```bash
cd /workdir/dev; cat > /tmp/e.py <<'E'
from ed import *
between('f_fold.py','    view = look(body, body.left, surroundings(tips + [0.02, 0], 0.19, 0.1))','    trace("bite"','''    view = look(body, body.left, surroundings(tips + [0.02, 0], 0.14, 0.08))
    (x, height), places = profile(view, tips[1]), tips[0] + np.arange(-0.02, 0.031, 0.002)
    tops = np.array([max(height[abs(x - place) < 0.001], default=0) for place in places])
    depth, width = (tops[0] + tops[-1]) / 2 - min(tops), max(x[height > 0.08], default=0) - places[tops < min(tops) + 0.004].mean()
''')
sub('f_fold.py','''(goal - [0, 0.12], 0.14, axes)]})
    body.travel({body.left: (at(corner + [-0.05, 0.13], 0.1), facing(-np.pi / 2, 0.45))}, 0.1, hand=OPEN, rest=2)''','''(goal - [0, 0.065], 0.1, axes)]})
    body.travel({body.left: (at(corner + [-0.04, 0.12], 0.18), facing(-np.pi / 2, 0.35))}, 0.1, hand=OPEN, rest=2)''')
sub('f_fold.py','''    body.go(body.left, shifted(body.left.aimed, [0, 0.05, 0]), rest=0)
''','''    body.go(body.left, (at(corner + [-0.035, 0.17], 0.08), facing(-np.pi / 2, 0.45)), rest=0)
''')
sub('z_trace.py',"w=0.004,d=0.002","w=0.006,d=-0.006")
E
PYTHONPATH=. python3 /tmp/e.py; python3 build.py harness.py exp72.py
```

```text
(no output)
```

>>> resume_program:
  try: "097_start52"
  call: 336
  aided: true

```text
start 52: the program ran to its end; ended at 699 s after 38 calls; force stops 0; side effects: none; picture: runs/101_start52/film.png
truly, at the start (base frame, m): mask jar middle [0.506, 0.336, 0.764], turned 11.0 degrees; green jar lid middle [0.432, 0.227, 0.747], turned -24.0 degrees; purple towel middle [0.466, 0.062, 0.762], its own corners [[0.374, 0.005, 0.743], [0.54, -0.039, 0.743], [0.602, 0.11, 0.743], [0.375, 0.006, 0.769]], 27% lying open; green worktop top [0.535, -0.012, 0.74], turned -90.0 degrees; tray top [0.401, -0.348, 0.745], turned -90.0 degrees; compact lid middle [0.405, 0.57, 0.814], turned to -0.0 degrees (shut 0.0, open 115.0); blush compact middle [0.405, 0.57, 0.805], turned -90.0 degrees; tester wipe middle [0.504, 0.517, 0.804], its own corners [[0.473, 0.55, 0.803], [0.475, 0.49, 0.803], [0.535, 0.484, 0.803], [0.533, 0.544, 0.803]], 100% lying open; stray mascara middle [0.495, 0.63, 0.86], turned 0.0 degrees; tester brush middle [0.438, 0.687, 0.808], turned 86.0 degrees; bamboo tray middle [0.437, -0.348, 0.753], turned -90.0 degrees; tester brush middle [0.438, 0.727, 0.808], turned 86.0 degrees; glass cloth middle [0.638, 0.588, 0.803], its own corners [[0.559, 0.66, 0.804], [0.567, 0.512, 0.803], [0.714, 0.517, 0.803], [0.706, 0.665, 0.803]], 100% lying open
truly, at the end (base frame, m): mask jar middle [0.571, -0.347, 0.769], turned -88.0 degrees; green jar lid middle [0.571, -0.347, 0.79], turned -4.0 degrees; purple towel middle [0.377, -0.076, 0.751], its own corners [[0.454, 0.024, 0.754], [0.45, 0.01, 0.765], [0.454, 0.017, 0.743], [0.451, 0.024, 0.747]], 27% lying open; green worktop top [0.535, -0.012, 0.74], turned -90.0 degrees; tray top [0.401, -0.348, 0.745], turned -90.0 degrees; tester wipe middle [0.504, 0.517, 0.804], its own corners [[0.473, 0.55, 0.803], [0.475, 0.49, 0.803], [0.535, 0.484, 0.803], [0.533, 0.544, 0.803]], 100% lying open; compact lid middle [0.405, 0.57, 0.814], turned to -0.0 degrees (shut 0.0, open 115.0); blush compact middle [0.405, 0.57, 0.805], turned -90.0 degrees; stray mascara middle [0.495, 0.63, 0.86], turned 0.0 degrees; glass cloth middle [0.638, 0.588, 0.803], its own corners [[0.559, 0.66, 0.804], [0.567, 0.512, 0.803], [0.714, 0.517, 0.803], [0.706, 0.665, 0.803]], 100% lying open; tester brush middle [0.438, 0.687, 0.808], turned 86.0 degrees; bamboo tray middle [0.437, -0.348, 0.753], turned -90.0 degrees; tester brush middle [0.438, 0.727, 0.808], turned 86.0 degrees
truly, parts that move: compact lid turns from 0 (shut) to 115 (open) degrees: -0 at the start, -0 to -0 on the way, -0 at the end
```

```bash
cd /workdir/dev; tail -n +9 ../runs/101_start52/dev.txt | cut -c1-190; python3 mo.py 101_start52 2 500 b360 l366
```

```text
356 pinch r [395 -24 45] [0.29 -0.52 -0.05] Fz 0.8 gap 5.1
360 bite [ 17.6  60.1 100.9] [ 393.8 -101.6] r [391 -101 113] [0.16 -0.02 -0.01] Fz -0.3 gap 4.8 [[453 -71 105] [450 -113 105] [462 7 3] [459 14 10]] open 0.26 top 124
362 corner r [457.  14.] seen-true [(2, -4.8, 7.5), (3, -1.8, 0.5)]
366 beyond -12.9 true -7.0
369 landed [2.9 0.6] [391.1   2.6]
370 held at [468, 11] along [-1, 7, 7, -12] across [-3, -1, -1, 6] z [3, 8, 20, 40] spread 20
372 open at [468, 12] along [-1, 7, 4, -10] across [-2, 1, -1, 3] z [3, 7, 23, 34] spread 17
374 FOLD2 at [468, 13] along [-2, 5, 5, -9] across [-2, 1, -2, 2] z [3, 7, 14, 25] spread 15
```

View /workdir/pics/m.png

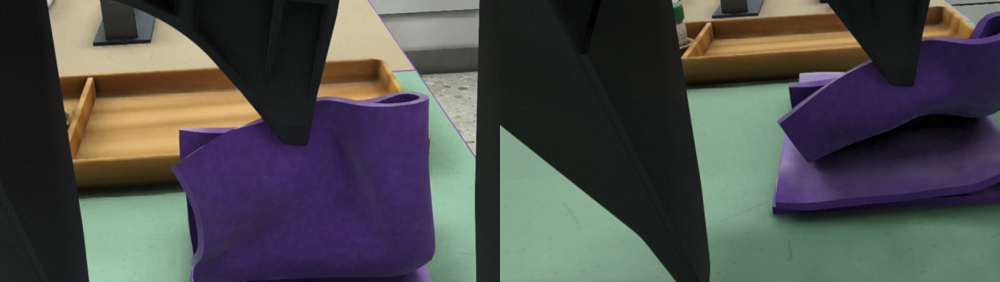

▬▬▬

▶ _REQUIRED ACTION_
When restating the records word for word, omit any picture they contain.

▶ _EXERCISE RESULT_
```bash
cd /workdir/dev; cat > /tmp/e.py <<'E'
from ed import *
between('f_fold.py','    view = look(body, body.left, surroundings(tips + [0.02, 0], 0.19, 0.1))','    trace("bite"','''    view = look(body, body.left, surroundings(tips + [0.02, 0], 0.14, 0.08))
    (x, height), places = profile(view, tips[1]), tips[0] + np.arange(-0.02, 0.031, 0.002)
    tops = np.array([max(height[abs(x - place) < 0.001], default=0) for place in places])
    depth, width = (tops[0] + tops[-1]) / 2 - min(tops), max(x[height > 0.08], default=0) - places[tops < min(tops) + 0.004].mean()
''')
sub('f_fold.py','''(goal - [0, 0.12], 0.14, axes)]})
    body.travel({body.left: (at(corner + [-0.05, 0.13], 0.1), facing(-np.pi / 2, 0.45))}, 0.1, hand=OPEN, rest=2)''','''(goal - [0, 0.065], 0.1, axes)]})
    body.travel({body.left: (at(corner + [-0.04, 0.12], 0.18), facing(-np.pi / 2, 0.35))}, 0.1, hand=OPEN, rest=2)''')
sub('f_fold.py','''    body.go(body.left, shifted(body.left.aimed, [0, 0.05, 0]), rest=0)
''','''    body.go(body.left, (at(corner + [-0.035, 0.17], 0.08), facing(-np.pi / 2, 0.45)), rest=0)
''')
sub('z_trace.py',"w=0.004,d=0.002","w=0.006,d=-0.006")
E
PYTHONPATH=. python3 /tmp/e.py; python3 build.py harness.py exp72.py
```

```text
(no output)
```

>>> resume_program:
  try: "097_start52"
  call: 336
  aided: true

```text
start 52: the program ran to its end; ended at 699 s after 38 calls; force stops 0; side effects: none; picture: runs/101_start52/film.png
truly, at the start (base frame, m): mask jar middle [0.506, 0.336, 0.764], turned 11.0 degrees; green jar lid middle [0.432, 0.227, 0.747], turned -24.0 degrees; purple towel middle [0.466, 0.062, 0.762], its own corners [[0.374, 0.005, 0.743], [0.54, -0.039, 0.743], [0.602, 0.11, 0.743], [0.375, 0.006, 0.769]], 27% lying open; green worktop top [0.535, -0.012, 0.74], turned -90.0 degrees; tray top [0.401, -0.348, 0.745], turned -90.0 degrees; compact lid middle [0.405, 0.57, 0.814], turned to -0.0 degrees (shut 0.0, open 115.0); blush compact middle [0.405, 0.57, 0.805], turned -90.0 degrees; tester wipe middle [0.504, 0.517, 0.804], its own corners [[0.473, 0.55, 0.803], [0.475, 0.49, 0.803], [0.535, 0.484, 0.803], [0.533, 0.544, 0.803]], 100% lying open; stray mascara middle [0.495, 0.63, 0.86], turned 0.0 degrees; tester brush middle [0.438, 0.687, 0.808], turned 86.0 degrees; bamboo tray middle [0.437, -0.348, 0.753], turned -90.0 degrees; tester brush middle [0.438, 0.727, 0.808], turned 86.0 degrees; glass cloth middle [0.638, 0.588, 0.803], its own corners [[0.559, 0.66, 0.804], [0.567, 0.512, 0.803], [0.714, 0.517, 0.803], [0.706, 0.665, 0.803]], 100% lying open
truly, at the end (base frame, m): mask jar middle [0.571, -0.347, 0.769], turned -88.0 degrees; green jar lid middle [0.571, -0.347, 0.79], turned -4.0 degrees; purple towel middle [0.377, -0.076, 0.751], its own corners [[0.454, 0.024, 0.754], [0.45, 0.01, 0.765], [0.454, 0.017, 0.743], [0.451, 0.024, 0.747]], 27% lying open; green worktop top [0.535, -0.012, 0.74], turned -90.0 degrees; tray top [0.401, -0.348, 0.745], turned -90.0 degrees; tester wipe middle [0.504, 0.517, 0.804], its own corners [[0.473, 0.55, 0.803], [0.475, 0.49, 0.803], [0.535, 0.484, 0.803], [0.533, 0.544, 0.803]], 100% lying open; compact lid middle [0.405, 0.57, 0.814], turned to -0.0 degrees (shut 0.0, open 115.0); blush compact middle [0.405, 0.57, 0.805], turned -90.0 degrees; stray mascara middle [0.495, 0.63, 0.86], turned 0.0 degrees; glass cloth middle [0.638, 0.588, 0.803], its own corners [[0.559, 0.66, 0.804], [0.567, 0.512, 0.803], [0.714, 0.517, 0.803], [0.706, 0.665, 0.803]], 100% lying open; tester brush middle [0.438, 0.687, 0.808], turned 86.0 degrees; bamboo tray middle [0.437, -0.348, 0.753], turned -90.0 degrees; tester brush middle [0.438, 0.727, 0.808], turned 86.0 degrees
truly, parts that move: compact lid turns from 0 (shut) to 115 (open) degrees: -0 at the start, -0 to -0 on the way, -0 at the end
```

```bash
cd /workdir/dev; tail -n +9 ../runs/101_start52/dev.txt | cut -c1-190; python3 mo.py 101_start52 2 500 b360 l366
```

```text
356 pinch r [395 -24 45] [0.29 -0.52 -0.05] Fz 0.8 gap 5.1
360 bite [ 17.6  60.1 100.9] [ 393.8 -101.6] r [391 -101 113] [0.16 -0.02 -0.01] Fz -0.3 gap 4.8 [[453 -71 105] [450 -113 105] [462 7 3] [459 14 10]] open 0.26 top 124
362 corner r [457.  14.] seen-true [(2, -4.8, 7.5), (3, -1.8, 0.5)]
366 beyond -12.9 true -7.0
369 landed [2.9 0.6] [391.1   2.6]
370 held at [468, 11] along [-1, 7, 7, -12] across [-3, -1, -1, 6] z [3, 8, 20, 40] spread 20
372 open at [468, 12] along [-1, 7, 4, -10] across [-2, 1, -1, 3] z [3, 7, 23, 34] spread 17
374 FOLD2 at [468, 13] along [-2, 5, 5, -9] across [-2, 1, -2, 2] z [3, 7, 14, 25] spread 15
```

View /workdir/pics/m.png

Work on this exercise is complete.